We advance a conceptual frame for explaining economic transformation in China that combines a dynamic and a comparative perspective by taking the analysis of Fiscal Federalism one step further. Using insights from the comparative business systems literature we show that devolution of power at the beginning of the reform process introduced local autonomy, which stimulated a diversity of local regulatory regimes. As the central political leadership is no longer the sole supplier of institutional change, local governments become equal contributors to the formation of local business systems. Yet, local governments only partially define emerging local business systems. Local governance at the enterprise level is defined by the interaction between political and economic entrepreneurship, or, phrased in institutional terms, local business systems emerge from the interplay between the formal architecture of local autonomy and the informal institution of networking.

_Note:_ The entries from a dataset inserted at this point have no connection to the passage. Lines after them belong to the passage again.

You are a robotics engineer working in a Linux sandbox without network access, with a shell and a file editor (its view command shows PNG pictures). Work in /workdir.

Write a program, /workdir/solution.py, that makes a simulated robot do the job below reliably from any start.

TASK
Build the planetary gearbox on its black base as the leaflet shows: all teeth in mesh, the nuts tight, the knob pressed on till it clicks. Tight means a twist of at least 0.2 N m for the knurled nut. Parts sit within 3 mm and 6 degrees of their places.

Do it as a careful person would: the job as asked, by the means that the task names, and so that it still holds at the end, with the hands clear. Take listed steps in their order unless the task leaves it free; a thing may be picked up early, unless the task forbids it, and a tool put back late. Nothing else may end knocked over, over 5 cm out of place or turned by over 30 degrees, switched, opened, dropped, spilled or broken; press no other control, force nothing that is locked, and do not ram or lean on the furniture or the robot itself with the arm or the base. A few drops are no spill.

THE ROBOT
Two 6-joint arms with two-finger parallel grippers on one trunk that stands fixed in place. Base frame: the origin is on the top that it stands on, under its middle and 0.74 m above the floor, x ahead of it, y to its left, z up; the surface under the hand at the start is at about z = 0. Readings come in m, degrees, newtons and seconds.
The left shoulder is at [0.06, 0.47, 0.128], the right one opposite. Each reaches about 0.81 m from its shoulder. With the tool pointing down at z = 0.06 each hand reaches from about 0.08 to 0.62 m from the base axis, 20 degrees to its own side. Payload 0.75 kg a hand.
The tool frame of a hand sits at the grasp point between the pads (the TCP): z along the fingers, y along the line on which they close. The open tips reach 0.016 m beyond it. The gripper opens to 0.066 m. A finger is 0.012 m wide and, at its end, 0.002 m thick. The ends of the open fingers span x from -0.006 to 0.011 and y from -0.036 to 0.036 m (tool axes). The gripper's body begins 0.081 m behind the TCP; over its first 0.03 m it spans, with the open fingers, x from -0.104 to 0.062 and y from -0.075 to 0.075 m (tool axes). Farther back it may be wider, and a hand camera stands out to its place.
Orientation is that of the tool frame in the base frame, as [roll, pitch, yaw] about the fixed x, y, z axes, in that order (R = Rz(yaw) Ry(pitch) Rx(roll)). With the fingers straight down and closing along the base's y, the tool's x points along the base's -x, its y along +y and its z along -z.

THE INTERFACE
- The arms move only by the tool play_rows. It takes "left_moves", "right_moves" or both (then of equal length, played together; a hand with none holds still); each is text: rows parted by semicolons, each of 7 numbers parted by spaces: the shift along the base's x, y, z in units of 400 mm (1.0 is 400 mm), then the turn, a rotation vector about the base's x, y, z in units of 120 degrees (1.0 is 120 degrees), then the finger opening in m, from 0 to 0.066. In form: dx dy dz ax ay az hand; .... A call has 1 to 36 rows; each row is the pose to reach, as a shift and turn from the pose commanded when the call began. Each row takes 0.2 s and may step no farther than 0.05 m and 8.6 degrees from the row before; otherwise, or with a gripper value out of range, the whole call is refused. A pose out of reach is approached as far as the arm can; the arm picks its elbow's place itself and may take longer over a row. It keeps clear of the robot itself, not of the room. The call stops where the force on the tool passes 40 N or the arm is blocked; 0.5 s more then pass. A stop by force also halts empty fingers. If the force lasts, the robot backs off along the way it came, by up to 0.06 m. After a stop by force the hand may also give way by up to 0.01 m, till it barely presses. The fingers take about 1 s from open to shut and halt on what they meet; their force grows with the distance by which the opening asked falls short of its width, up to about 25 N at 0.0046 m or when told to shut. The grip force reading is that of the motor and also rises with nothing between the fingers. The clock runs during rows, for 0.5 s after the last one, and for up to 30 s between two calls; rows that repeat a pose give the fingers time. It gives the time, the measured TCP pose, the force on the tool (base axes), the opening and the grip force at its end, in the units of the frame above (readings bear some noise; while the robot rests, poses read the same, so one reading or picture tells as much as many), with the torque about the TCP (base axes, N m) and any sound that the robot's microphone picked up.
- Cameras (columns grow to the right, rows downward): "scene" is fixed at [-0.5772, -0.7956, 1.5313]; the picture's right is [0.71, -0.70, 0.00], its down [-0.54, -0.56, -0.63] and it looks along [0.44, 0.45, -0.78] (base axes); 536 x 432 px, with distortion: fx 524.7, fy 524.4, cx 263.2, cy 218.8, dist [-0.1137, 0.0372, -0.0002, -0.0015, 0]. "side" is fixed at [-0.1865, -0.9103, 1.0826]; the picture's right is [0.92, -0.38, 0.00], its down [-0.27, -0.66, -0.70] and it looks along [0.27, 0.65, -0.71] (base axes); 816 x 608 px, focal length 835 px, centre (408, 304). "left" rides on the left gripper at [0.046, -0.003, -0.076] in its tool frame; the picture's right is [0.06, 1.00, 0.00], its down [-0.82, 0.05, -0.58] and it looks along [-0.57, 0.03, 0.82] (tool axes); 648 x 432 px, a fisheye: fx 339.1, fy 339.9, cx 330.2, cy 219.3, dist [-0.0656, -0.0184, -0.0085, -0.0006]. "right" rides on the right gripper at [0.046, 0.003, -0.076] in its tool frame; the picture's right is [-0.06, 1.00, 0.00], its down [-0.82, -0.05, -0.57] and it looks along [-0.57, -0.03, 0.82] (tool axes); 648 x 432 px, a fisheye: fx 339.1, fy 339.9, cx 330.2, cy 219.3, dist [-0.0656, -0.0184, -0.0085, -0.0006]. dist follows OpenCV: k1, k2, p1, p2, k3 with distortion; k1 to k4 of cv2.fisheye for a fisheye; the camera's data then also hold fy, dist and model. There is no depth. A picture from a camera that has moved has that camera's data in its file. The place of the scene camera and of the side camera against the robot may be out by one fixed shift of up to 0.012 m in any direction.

In a comparative perspective this interaction, and its underlying driving forces for co-operation, namely: procedural uncertainty, relational risk and institutional change, will lead to diversity in outcomes. In a dynamic perspective both market competition and networking will ensure further competition between business systems, while political unification, imitation or scale economies will ask for convergence of local business systems beyond the local nexus.

Suggested Citation

  • Krug, B. & Hendrischke, H., 2006. "Institution Building and Change in China," ERIM Report Series Research in Management ERS-2006-008-ORG, Erasmus Research Institute of Management (ERIM), ERIM is the joint research institute of the Rotterdam School of Management, Erasmus University and the Erasmus School of Economics (ESE) at Erasmus University Rotterdam.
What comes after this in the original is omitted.